Context: The CUDA Initialization Wall
To understand why this message matters, one must appreciate the debugging context that preceded it. The session had been pursuing an LXC container approach to bypass VFIO/IOMMU PCIe P2P bottlenecks that plagued GPU communication in a KVM virtual machine ([chunk 4.0]). The LXC approach had shown promise: inside the container, nvidia-smi topo -m revealed the true bare-metal GPU topology with NODE and SYS connections rather than the PHB topology seen in the VM, suggesting that direct peer-to-peer DMA between GPUs should theoretically work.
However, a devastating blocker emerged: CUDA runtime initialization (cuInit) failed with error code 3 (CUDA_ERROR_NOT_INITIALIZED) both on the Proxmox host and inside the LXC container. This was despite nvidia-smi successfully detecting all eight Blackwell GPUs, and despite the device files (/dev/nvidia0 through /dev/nvidia7) being fully accessible with correct permissions. The NVIDIA kernel module was loaded, /proc/driver/nvidia was populated, and the GPUs appeared healthy — yet the CUDA runtime refused to initialize.

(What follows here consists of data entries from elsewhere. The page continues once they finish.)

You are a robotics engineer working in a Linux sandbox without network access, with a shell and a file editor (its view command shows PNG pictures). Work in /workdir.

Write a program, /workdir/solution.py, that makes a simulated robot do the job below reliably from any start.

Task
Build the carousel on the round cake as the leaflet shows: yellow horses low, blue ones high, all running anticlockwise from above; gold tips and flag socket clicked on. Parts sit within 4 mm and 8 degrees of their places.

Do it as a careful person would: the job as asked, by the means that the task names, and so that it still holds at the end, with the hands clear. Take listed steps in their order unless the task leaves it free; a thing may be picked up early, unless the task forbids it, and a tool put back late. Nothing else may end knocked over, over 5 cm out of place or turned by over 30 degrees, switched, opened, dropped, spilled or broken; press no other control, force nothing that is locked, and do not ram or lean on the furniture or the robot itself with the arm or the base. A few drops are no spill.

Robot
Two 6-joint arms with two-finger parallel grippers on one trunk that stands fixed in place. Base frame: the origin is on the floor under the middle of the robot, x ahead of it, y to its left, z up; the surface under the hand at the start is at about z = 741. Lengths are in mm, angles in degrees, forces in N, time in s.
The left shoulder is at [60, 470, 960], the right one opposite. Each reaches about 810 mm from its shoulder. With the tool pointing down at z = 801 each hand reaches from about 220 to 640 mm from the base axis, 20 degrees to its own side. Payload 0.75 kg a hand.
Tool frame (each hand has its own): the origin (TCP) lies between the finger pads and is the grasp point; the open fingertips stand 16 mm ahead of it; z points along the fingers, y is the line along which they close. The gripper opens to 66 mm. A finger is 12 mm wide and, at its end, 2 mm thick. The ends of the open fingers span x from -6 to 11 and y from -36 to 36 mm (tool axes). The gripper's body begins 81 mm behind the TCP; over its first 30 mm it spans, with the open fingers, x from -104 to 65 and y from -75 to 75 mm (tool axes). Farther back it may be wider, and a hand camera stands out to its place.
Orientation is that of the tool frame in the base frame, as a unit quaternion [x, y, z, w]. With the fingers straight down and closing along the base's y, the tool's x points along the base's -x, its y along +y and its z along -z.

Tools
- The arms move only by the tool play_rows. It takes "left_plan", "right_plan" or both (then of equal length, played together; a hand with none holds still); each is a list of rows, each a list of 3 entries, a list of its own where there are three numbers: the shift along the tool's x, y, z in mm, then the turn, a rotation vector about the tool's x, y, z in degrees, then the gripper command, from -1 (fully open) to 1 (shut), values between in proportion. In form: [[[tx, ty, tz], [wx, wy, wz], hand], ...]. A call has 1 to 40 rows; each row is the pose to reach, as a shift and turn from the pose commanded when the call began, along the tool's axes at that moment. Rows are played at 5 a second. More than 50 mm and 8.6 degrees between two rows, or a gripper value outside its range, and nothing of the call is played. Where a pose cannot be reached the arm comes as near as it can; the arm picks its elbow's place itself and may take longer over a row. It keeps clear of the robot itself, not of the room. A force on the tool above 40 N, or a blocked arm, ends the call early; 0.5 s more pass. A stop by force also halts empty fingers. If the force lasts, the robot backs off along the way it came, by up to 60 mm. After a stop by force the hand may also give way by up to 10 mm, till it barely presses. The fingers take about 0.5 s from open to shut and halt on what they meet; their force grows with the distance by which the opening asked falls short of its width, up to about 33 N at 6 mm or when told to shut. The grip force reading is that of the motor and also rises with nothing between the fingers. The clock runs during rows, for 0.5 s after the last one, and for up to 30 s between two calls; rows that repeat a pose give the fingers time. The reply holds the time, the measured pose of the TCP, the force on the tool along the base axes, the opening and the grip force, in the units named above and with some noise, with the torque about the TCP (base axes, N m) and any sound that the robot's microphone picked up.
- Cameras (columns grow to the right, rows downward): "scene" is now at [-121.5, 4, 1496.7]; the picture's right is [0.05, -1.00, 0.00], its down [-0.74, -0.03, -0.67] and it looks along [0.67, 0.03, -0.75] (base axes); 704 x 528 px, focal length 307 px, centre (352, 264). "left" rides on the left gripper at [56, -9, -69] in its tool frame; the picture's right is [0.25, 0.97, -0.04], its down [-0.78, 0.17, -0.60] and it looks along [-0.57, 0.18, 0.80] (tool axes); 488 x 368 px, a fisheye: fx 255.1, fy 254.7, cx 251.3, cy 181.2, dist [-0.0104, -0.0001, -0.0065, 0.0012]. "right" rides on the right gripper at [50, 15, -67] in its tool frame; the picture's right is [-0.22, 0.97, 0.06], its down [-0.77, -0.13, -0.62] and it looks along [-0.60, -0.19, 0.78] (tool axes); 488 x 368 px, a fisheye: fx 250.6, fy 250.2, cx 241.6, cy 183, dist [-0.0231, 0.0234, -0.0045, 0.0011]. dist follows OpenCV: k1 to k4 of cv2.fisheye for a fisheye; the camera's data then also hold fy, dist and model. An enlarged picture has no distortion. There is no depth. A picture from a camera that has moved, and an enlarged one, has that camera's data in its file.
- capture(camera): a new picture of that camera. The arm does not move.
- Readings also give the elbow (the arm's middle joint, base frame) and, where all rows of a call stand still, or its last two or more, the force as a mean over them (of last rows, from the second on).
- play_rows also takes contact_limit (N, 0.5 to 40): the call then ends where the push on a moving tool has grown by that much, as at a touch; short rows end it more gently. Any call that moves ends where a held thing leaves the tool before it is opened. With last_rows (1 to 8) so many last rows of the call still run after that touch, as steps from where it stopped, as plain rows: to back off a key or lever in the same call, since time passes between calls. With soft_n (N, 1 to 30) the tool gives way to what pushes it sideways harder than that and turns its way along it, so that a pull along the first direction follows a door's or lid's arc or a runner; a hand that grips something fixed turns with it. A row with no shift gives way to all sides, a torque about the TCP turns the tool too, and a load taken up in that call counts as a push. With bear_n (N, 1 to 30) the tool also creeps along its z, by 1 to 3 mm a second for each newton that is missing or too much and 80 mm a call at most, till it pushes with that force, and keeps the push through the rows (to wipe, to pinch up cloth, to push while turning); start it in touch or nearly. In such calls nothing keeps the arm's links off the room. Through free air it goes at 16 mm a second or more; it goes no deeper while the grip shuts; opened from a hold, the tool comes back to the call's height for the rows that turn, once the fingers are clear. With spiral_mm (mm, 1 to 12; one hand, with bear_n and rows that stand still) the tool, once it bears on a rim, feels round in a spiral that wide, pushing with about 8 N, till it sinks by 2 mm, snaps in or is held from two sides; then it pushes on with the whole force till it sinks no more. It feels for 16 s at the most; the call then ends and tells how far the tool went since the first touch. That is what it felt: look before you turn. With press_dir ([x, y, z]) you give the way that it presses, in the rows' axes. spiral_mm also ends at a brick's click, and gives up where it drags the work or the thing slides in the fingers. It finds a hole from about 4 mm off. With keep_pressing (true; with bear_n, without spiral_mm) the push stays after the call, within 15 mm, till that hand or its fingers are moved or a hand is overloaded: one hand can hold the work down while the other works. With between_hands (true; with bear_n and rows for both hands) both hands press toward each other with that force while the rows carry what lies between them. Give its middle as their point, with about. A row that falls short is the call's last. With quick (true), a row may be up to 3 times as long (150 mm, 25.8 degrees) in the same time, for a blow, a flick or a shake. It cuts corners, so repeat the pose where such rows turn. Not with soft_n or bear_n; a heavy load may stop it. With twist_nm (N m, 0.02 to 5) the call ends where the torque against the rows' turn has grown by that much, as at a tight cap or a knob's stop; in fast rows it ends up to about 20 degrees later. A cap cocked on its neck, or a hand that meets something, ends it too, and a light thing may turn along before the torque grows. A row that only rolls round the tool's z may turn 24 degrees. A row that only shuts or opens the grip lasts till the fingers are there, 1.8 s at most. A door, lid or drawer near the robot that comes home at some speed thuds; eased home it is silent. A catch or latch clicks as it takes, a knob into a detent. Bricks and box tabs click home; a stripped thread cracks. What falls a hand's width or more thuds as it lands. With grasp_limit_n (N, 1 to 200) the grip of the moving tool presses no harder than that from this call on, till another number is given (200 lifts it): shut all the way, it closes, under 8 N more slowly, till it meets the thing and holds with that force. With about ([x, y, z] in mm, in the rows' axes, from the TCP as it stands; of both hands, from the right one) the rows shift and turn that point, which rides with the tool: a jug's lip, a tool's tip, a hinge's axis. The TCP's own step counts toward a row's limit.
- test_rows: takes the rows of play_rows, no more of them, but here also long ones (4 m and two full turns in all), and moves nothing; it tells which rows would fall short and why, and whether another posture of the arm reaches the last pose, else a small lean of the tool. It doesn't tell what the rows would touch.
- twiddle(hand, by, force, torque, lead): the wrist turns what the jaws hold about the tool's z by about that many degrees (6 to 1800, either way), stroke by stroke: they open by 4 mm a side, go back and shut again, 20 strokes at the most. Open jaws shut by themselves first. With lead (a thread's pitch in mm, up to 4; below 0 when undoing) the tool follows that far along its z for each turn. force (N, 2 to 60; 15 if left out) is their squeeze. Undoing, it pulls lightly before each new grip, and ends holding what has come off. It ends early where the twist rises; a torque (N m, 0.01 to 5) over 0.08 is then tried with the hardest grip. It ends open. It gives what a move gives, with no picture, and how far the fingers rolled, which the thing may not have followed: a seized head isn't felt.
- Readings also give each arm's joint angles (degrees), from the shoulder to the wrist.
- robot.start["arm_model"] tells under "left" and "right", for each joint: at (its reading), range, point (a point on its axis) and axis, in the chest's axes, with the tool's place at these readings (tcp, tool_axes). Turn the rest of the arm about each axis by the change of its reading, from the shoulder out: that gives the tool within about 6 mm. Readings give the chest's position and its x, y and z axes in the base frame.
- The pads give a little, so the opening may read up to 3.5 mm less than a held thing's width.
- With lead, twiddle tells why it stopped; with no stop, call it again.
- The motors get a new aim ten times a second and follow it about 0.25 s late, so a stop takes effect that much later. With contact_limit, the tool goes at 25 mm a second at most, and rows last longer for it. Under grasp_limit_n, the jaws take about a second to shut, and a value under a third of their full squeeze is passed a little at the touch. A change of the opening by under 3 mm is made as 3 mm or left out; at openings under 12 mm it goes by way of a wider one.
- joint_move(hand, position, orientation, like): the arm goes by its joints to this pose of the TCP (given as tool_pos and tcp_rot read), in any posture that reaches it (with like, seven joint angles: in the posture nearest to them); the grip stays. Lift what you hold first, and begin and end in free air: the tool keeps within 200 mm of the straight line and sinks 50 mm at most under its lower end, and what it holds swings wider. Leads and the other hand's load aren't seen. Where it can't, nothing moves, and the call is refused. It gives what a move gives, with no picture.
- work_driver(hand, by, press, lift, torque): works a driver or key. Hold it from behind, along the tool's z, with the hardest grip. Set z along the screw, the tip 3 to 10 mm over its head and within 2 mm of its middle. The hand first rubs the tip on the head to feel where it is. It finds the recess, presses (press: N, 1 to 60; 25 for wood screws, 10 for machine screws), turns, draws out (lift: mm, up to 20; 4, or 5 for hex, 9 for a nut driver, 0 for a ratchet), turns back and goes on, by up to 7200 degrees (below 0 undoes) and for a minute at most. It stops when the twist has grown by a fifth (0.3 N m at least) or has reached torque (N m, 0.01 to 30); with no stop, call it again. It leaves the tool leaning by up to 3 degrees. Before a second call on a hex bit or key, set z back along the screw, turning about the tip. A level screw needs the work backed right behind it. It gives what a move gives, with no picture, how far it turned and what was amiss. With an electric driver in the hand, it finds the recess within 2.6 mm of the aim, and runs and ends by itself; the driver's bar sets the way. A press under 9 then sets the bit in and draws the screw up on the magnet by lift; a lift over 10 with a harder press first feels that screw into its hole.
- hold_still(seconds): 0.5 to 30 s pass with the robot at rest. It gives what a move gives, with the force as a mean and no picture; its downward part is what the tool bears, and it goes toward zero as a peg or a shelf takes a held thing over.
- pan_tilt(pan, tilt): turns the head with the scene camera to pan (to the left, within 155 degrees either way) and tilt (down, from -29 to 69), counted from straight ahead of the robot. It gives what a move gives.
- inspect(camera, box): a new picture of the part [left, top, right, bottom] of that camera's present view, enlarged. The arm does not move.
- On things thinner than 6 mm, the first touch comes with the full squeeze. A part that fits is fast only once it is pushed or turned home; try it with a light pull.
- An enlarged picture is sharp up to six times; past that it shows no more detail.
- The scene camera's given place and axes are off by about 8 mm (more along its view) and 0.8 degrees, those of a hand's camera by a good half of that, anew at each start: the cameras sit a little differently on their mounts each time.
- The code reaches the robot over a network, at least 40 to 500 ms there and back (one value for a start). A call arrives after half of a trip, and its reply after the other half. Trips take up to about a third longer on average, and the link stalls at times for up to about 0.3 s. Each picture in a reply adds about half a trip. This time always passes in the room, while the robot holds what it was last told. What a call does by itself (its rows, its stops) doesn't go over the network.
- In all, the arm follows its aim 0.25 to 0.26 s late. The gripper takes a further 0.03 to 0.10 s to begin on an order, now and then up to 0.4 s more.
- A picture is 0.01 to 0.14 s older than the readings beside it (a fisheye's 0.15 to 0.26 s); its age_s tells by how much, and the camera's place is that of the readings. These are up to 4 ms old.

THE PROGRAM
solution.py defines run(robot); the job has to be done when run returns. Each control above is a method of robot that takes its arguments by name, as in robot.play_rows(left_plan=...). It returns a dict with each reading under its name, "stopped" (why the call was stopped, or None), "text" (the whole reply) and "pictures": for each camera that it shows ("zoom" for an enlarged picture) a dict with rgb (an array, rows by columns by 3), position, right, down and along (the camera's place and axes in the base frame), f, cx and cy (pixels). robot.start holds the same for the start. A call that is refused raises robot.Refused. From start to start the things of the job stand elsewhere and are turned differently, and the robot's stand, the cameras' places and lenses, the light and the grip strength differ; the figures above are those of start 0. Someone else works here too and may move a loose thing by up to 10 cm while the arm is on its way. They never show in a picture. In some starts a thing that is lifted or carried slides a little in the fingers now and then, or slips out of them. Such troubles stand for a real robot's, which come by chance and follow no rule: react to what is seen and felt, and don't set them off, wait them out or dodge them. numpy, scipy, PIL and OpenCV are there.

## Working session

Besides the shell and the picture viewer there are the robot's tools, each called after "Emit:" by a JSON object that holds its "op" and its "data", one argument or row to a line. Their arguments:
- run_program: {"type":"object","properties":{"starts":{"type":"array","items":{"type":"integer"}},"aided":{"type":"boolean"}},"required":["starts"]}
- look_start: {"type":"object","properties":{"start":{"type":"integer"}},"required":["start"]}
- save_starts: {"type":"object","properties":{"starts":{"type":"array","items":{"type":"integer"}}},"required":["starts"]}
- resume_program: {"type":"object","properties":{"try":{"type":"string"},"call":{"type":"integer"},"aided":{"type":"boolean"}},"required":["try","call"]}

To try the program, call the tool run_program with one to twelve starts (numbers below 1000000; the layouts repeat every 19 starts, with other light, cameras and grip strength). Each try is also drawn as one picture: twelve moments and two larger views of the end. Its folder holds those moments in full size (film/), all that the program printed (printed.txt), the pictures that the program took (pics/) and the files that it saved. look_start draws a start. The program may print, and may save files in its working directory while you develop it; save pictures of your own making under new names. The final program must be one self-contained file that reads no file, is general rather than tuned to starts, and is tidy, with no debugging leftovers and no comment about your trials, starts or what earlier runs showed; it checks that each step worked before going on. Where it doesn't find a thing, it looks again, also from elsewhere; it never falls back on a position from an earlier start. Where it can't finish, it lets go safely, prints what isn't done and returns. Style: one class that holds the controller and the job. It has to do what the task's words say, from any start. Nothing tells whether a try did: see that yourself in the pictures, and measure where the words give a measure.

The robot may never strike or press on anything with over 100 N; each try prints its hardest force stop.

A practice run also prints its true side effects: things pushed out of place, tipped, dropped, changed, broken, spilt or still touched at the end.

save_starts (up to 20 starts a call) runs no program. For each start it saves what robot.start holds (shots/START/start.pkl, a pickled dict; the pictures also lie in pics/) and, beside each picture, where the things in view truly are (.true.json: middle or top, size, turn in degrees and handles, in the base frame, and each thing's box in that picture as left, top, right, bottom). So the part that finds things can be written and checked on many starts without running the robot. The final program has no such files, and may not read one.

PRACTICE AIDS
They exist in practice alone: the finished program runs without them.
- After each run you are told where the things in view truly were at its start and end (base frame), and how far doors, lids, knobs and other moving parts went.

The preceding messages (508 through 528) document an increasingly desperate search for the root cause. The assistant tested:
- PyTorch version downgrades (from 2.10.0 to 2.9.1) to rule out CUDA toolkit compatibility issues (<msg id=515-516>).
- Direct CUDA C testing via
nvcc-compiled programs to bypass PyTorch's abstraction layer ([msg 518]). - Low-level
libcuda.soprobing usingdlopenanddlsymto callcuInitdirectly ([msg 519]). - Device minor number mapping between
/proc/driver/nvidia/gpus/entries and/dev/nvidia*device nodes ([msg 522]). - Host-level testing to confirm the problem wasn't container-specific ([msg 523]).
- Module reloading of
nvidia_uvm([msg 524]). Every test returned the same result:cuInit(0) = 3, meaningCUDA_ERROR_NOT_INITIALIZED. The GPUs were visible to the kernel module but invisible to the CUDA runtime.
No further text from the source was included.